Напоследок решаю пустить парфянскую стрелу:
— Мутабор, консультация, возможность, хирургия, раненый?
Опять бедолага завис.
— Решение по возвращении.
Уф! Бегом с посыльным. Николаич спорит о чем-то с инженером и летехой — командиром бронетехники нашей группы. Кроме них там же еще несколько человек — и мой знакомый сапер. Только они в перепалке не участвуют.
— Получается так, что это лицо американского империализма вы с рук спихнули? — отвлекается от спора «старшой».
— Это вы о ком?
— О морфе. В каске рожа у него — хоть плакат рисуй. Чистый агитпроп. Он что, все время в каске бегал?

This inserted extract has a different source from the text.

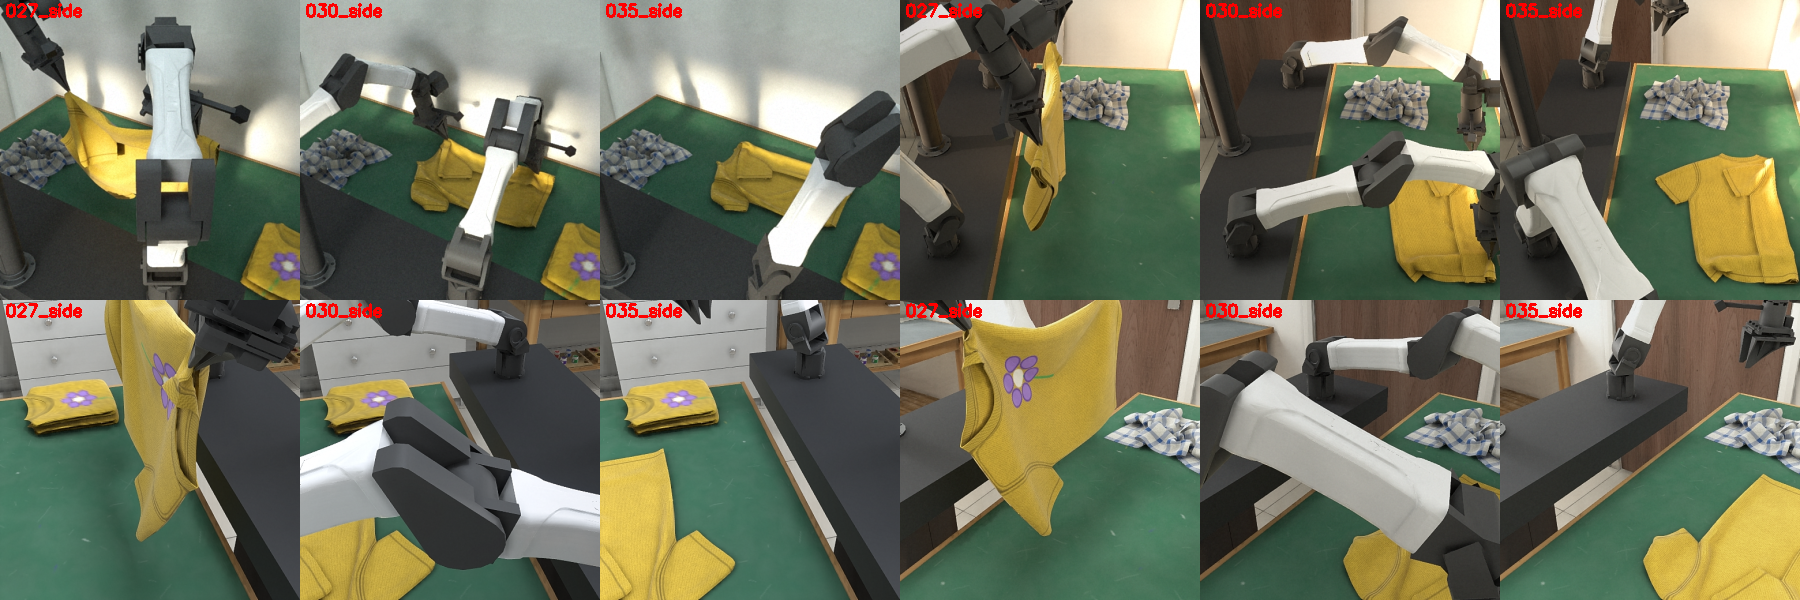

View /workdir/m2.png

— Не, это я ему надел. Каска-то с хозяина.
— Это зря. Хорошая касочка и прочная. Поменяйте потом под благовидным предлогом.
— Я там, в джипе, еще шмотки оставил и трофеи — пара автоматов, пистолеты.
— Уже прибрали. Вовка первым делом машинку проверил.
— А что звали?
— Получается так, что непонятно?
— Ну, опять оказание помощи раненым в той группе?
— Ага.
Договорить не успеваем.
— Повторяю, мне вне основной группы здесь делать нечего! — Летеха ожил, как недобитая огневая точка.
— Что ты как маленький! Не отобьем завод — ты без ремонта на своей железке много накатаешься? — Ясно, инженер в долгу не остался.
— Железо на складах еще есть, а людей положить — это как?
— Так и на заводе люди, а не хвосты собачьи, притырок ты прыщавый! Несколько тысяч!
— Было! Было несколько тысяч! А сейчас? Сейчас там несколько тысяч зомби! И куда нам лезть?
— Стоп, стоп! Охолоньте! — Николаич вклинивается между вспыхнувшим Севастьяновым и летехой.
— Да какого мужского полового он меня тут лечит? Полковник покойный тож гуманист был. Полгруппы в заднице, и сам туда же! У меня жена, между прочим. И не фиг мне по сознательности топтаться. Этот вонявый — небось, сам-то удрал, а теперь все вокруг ему должны.
Теперь уже приходится присутствующим держать летеху с инженером за руки, фалды и прочее — чтоб парочка в драку не пустилась. Страсти-то накалились нешуточно.
— Я те харю разобью!
— Да пошел ты! Гнида пластинчатая!
Николаич буром влезает между спорщиками.
— Хорош! Хорош, я говорю! Идиоты, оба. Лейтенант! Что такое бронетехника без ремонта — это Красная армия в сорок первом наглядно показала. А панцерваффе вермахта — в сорок пятом. Из-за поломки грошовых деталюшек технику бросали пачками. Видал? Сейчас на броне только и ездить, а без ремонта — кукиш без масла, а не броня. Это-то понятно?